Orientation — `LR` for horizontal layouts

By default git graphs render vertically (top-down), with branches as horizontal swim lanes. For wide documentation surfaces — onboarding pages, README files, slide decks — horizontal orientation often reads better. Add `LR` after `gitGraph`: `gitGraph LR:` to flip to left-to-right layout. The same commit / branch / merge syntax works in both orientations; only the rendered direction changes. For most CONTRIBUTING docs that show a typical gitflow, vertical (the default) reads naturally because branches appear stacked.

Common patterns & gotchas

Three patterns dominate real git graphs. Gitflow (feature → develop → release → main with hotfix branches) is the most common — needs at least three branches and several merges to communicate the strategy. Trunk-based development is simpler — most commits land directly on main with short-lived feature branches that merge back quickly. Release-branch workflows show main + release branches per version with cherry-picks for backports. The most common gotcha: forgetting that `checkout` only switches branches, it doesn't create them — use `branch <name>` first if the branch doesn't exist. Second gotcha: representing realistic repository history makes the graph unreadable — pick a representative 5-8 commit slice instead of a 50-commit history.

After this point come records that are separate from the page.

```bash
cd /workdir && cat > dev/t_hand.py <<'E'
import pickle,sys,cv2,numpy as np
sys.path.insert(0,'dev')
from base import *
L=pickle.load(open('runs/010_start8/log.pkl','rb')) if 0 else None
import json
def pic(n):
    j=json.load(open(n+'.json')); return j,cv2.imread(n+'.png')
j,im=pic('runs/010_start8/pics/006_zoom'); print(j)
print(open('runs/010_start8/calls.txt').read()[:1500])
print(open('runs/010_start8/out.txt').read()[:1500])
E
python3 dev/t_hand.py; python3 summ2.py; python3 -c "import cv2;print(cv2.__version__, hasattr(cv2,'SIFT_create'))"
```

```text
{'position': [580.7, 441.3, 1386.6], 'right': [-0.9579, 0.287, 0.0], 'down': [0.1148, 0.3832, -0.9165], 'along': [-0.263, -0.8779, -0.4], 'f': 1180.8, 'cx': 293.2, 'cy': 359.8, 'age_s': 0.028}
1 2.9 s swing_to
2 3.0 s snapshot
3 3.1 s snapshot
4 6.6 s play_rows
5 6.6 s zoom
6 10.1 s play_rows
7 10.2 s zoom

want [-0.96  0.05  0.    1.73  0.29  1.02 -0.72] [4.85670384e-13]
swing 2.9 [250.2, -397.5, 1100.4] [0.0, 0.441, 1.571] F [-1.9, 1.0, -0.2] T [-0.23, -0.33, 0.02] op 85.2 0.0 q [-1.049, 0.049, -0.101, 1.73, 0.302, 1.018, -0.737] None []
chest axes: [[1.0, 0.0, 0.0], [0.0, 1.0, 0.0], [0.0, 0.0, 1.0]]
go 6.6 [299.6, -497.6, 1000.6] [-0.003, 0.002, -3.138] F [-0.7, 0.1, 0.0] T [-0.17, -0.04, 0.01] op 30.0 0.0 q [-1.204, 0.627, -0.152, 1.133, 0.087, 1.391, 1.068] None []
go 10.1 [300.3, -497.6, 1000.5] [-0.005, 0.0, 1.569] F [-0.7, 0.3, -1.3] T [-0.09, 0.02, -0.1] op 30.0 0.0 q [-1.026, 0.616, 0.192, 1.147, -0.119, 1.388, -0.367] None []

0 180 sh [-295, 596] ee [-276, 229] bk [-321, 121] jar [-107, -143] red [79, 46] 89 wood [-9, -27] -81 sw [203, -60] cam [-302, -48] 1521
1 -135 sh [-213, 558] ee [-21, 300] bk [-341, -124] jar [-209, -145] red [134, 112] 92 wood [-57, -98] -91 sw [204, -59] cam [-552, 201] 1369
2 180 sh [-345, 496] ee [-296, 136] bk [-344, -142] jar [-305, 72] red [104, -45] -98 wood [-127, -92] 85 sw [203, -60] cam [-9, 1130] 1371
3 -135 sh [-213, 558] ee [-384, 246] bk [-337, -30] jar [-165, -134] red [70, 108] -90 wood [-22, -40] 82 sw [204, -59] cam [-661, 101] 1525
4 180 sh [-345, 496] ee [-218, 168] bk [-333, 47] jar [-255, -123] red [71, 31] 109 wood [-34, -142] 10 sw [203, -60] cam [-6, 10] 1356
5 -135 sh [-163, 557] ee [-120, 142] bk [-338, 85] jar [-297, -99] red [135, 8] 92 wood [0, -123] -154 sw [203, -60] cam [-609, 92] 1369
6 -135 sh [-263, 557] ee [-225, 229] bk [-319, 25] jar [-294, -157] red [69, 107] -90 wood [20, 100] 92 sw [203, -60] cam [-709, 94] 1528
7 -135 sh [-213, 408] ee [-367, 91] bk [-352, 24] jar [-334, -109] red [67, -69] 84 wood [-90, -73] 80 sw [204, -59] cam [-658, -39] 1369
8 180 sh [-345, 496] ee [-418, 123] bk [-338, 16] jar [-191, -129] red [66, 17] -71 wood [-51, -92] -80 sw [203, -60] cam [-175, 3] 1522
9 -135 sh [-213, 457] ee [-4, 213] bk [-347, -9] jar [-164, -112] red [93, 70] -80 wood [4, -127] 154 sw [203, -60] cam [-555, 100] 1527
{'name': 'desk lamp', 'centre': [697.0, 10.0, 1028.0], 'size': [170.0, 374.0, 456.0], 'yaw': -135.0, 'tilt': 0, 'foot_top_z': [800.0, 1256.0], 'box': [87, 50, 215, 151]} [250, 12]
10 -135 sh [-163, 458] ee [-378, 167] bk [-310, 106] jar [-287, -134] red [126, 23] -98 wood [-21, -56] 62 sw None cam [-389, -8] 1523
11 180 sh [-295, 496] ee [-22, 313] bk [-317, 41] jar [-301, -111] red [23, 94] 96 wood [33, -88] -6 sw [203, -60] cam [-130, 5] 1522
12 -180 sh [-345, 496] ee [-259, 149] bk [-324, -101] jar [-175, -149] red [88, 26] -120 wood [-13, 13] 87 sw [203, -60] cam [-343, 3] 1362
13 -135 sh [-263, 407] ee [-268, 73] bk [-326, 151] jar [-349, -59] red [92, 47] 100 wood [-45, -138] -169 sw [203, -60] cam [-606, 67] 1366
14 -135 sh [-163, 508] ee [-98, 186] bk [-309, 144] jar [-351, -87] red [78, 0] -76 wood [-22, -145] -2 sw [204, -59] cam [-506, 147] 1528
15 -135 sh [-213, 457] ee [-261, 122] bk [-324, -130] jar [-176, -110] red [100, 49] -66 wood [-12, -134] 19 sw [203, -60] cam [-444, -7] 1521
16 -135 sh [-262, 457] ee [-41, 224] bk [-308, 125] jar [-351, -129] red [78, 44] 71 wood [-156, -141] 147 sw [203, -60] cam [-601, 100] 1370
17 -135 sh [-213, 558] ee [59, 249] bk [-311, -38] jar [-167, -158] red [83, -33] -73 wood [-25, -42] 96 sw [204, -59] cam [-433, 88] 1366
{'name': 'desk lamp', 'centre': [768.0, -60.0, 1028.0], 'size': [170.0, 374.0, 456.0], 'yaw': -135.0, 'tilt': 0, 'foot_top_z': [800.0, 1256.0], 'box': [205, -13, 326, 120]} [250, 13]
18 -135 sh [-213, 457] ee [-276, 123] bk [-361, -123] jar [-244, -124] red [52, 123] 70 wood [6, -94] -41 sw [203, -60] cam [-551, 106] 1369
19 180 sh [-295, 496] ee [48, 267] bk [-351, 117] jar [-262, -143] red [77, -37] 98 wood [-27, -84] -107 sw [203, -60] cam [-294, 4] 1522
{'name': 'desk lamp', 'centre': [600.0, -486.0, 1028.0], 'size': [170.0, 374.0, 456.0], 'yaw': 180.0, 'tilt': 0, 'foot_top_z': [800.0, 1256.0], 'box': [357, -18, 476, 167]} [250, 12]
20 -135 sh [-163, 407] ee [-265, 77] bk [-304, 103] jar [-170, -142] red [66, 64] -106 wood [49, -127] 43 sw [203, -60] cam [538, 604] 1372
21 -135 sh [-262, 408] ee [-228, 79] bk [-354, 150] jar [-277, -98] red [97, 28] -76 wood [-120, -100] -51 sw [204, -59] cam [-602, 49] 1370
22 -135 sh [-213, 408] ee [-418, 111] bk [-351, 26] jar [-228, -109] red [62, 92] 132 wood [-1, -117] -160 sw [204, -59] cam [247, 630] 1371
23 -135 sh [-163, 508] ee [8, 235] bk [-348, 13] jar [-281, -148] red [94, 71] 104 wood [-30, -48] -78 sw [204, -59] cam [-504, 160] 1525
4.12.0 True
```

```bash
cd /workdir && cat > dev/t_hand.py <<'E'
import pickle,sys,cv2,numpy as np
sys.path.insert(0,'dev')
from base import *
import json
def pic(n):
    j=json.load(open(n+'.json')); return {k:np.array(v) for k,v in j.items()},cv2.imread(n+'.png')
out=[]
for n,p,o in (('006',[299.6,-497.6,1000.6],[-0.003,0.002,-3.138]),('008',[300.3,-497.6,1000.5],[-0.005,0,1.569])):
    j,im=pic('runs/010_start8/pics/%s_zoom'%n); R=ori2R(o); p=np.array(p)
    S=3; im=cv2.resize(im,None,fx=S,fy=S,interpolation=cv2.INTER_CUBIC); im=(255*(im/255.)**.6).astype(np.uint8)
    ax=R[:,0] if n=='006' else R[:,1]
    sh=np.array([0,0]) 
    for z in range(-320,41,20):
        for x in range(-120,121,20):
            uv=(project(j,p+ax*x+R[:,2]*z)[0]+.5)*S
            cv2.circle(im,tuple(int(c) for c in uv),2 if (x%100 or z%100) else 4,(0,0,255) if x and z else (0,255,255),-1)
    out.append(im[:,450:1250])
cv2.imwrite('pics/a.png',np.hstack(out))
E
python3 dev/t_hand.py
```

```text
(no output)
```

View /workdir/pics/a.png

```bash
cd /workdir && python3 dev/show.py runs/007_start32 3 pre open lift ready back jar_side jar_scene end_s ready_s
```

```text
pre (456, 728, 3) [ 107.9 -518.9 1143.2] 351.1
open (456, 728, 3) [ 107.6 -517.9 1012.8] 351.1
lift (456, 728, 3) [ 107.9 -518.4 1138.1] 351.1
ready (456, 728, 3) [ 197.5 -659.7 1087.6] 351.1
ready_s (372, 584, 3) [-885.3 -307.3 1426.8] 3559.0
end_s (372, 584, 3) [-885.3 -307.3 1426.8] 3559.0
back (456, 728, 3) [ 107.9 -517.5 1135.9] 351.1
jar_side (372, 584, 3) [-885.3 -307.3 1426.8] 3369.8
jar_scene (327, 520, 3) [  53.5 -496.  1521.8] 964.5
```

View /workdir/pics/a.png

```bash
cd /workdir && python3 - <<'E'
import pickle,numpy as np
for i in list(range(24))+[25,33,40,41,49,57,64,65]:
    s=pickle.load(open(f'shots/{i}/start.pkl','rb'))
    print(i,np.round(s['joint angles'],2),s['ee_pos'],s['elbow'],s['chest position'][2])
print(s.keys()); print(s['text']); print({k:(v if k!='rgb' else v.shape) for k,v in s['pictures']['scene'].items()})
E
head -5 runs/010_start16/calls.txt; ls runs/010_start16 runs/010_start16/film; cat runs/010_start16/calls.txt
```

  • `checkout` switches to an existing branch — use `branch` first to create new ones
  • Keep commits to a representative slice (5-8); real history clutters
  • Tag releases on merge commits: `merge develop tag: "v1.0.0"`
FAQ

Mermaid Git Graph Syntax & Examples — frequently asked questions

What's the basic operation set in Mermaid gitGraph syntax?

Four primitives cover most needs. `commit` adds a commit to the current branch. `branch <name>` creates a new branch and switches to it. `checkout <name>` switches to an existing branch (does not create). `merge <name>` merges the named branch into the current one. Operations stack in source order, just like real git commands. Add modifiers to commits (`commit id: "name"`, `commit tag: "v1.0"`, `commit type: HIGHLIGHT`) to label and style individual nodes.

How do I tag a release in a Mermaid git graph?

Two ways. Tag the merge commit itself with `merge develop tag: "v1.0.0"` — the tag appears on the merge node. Or tag a standalone commit with `commit tag: "v1.0.0"` — the tag attaches to that specific commit. Most release workflows tag the merge into main, so the first form is more common. Tags render as labelled badges next to the commit node and are the standard way to show release points in onboarding documentation.

Can I render the git graph horizontally?

Yes — add `LR` after `gitGraph`: `gitGraph LR:`. The default orientation is vertical (top-down) with branches stacked, but for wide documentation surfaces — onboarding pages, README files, slide decks — horizontal orientation often reads better. The same commit / branch / merge syntax works in both layouts. Pick horizontal when the diagram needs to be wider than tall to fit its destination; pick vertical (the default) for narrow side panels and standard documentation.

How do I show a cherry-pick?

Use `cherry-pick id: "commit-id"` — this brings a single commit from another branch into the current branch without merging the whole history. Cherry-picks are useful for showing hotfix propagation: when a fix on main needs to be backported to an older release branch, cherry-pick is the actual git operation and `cherry-pick id: "hotfix"` is the diagram syntax. The referenced commit id must exist elsewhere in the graph (declared earlier on another branch) for the cherry-pick to render correctly.

Why is my git graph so cluttered?

Almost always because it's trying to represent real repository history. Pick a representative 5-8 commit slice instead of a 50-commit history. The goal of a git graph in documentation is to communicate the workflow — what branches exist, how they merge, when releases happen — not to be a complete log of every commit. For gitflow documentation, three branches (main, develop, one feature) with five-to-seven commits and one or two merges is usually enough to show the pattern. Add more only if specific commits are needed to illustrate edge cases.